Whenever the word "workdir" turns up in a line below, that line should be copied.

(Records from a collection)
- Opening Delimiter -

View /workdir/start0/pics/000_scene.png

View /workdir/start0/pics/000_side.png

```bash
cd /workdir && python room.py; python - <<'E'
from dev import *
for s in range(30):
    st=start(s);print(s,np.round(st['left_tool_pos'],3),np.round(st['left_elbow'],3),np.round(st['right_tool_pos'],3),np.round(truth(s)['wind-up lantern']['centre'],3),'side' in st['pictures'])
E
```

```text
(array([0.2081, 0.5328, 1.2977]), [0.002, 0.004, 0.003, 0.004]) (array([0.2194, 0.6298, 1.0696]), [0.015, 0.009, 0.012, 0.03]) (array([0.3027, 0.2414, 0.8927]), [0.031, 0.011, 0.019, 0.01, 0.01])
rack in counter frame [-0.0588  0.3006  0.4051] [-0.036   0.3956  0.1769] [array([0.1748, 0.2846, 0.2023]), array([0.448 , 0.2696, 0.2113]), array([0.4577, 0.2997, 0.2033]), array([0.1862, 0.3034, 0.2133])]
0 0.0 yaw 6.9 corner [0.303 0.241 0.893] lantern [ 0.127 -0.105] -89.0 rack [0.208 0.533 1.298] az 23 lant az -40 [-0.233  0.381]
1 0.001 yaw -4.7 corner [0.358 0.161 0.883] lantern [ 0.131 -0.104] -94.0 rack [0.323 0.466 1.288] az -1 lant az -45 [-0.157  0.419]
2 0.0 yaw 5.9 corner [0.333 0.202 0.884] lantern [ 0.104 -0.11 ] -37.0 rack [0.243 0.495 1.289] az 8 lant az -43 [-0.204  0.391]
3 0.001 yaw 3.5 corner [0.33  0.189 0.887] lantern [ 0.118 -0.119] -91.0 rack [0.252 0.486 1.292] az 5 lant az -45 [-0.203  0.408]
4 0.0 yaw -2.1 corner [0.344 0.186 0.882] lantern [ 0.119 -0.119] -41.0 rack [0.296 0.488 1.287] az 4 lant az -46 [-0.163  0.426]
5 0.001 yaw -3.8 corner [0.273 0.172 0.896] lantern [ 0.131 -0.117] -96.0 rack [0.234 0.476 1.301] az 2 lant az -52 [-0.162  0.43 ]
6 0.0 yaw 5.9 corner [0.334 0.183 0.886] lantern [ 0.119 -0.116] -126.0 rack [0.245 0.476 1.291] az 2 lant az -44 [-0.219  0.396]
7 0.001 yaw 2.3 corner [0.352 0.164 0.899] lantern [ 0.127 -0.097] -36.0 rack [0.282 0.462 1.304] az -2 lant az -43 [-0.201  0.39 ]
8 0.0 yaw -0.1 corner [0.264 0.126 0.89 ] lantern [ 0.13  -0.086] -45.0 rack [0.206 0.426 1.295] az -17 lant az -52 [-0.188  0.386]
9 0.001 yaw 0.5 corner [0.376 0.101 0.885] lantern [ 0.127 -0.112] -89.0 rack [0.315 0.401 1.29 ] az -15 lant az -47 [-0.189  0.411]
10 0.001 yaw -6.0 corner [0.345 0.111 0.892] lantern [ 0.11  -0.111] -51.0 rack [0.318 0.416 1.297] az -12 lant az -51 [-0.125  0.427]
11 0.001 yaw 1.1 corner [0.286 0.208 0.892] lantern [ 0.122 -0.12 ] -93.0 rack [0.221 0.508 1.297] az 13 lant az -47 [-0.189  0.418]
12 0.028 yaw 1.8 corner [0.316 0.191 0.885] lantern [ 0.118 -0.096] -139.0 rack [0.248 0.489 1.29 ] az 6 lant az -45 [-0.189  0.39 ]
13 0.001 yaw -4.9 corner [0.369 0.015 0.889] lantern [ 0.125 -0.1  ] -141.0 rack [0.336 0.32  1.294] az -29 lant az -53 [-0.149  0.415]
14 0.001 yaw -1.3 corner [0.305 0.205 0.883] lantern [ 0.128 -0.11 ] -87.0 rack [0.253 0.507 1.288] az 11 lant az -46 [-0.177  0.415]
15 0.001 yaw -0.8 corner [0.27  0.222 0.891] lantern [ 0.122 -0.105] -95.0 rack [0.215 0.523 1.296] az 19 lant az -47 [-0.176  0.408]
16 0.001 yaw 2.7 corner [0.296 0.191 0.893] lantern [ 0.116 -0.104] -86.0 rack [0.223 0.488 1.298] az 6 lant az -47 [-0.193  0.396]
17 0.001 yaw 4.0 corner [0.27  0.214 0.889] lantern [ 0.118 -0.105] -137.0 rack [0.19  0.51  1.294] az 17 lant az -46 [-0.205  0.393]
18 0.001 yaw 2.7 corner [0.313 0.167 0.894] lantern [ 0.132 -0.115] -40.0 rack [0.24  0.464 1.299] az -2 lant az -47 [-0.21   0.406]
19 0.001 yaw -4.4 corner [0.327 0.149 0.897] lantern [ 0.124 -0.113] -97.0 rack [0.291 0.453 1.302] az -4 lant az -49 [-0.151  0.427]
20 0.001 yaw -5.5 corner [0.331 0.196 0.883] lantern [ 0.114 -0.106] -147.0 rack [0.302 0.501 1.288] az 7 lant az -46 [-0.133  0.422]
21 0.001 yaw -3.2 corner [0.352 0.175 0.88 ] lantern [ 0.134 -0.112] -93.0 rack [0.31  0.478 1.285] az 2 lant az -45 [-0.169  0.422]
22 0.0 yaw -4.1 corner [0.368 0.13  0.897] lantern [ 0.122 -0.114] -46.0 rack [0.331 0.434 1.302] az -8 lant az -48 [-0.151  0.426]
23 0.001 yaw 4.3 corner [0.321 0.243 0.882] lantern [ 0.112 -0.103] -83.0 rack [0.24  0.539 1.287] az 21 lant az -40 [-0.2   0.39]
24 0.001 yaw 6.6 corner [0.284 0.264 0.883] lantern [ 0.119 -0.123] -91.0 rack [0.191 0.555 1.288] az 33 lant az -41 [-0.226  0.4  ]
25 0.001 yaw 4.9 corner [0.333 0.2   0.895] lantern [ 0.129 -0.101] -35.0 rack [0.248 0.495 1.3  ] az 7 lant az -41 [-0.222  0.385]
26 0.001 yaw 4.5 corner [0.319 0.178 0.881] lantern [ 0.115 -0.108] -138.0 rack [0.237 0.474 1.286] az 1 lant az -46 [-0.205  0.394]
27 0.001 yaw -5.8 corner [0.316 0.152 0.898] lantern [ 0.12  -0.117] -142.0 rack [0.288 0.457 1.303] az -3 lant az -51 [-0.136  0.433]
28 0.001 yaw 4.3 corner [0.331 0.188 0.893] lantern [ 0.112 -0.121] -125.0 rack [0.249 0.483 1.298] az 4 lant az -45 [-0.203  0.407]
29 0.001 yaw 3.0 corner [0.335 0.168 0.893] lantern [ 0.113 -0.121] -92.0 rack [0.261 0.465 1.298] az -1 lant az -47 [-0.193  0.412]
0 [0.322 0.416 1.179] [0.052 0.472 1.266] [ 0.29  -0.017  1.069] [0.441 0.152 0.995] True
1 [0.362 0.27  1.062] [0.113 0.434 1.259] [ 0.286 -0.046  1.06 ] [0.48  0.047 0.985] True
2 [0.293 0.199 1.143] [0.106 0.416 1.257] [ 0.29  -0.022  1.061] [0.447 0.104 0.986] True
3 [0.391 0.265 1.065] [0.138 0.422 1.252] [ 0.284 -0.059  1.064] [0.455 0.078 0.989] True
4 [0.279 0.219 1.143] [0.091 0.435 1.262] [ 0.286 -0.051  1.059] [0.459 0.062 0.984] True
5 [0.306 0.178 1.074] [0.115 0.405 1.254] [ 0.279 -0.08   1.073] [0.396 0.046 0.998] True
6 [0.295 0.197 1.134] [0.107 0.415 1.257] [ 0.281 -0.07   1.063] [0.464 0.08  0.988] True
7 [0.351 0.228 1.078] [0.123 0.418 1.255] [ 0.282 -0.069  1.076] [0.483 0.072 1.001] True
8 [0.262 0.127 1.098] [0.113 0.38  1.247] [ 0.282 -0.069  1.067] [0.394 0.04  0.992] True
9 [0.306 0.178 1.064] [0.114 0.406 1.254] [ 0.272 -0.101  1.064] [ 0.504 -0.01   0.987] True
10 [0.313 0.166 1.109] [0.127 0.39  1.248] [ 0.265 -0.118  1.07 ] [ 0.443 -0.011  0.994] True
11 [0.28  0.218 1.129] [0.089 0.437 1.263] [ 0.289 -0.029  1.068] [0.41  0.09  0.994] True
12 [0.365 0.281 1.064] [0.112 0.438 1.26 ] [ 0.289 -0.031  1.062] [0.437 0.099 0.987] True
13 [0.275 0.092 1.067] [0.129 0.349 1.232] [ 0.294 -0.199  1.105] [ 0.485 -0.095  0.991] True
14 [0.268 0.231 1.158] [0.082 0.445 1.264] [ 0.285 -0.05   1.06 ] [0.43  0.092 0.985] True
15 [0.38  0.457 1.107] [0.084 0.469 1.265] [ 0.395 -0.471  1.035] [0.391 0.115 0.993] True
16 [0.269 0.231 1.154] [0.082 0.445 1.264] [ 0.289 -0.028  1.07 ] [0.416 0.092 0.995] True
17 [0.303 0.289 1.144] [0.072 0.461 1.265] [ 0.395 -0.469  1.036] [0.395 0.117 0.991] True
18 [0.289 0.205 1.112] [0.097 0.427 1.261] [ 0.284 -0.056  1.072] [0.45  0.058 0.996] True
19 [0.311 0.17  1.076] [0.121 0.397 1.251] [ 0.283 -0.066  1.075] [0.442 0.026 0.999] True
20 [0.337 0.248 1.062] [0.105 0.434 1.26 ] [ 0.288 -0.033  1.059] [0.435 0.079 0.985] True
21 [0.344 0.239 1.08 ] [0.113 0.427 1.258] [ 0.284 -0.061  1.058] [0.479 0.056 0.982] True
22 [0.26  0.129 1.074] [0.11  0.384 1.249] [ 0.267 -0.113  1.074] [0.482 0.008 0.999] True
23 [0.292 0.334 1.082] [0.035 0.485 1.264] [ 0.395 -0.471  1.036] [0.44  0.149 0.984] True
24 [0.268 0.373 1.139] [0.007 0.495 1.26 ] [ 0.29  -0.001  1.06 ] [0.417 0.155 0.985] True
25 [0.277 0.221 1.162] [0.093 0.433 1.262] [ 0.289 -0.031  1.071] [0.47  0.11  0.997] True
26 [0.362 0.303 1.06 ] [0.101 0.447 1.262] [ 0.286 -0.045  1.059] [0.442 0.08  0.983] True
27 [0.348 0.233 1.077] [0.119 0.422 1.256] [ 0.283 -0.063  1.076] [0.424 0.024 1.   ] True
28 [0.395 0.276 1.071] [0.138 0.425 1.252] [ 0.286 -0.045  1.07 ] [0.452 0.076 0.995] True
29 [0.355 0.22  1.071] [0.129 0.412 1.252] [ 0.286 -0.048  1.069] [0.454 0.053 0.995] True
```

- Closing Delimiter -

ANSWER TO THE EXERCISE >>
View /workdir/start0/pics/000_scene.png
View /workdir/start0/pics/000_side.png
cd /workdir && python room.py; python - <<'E'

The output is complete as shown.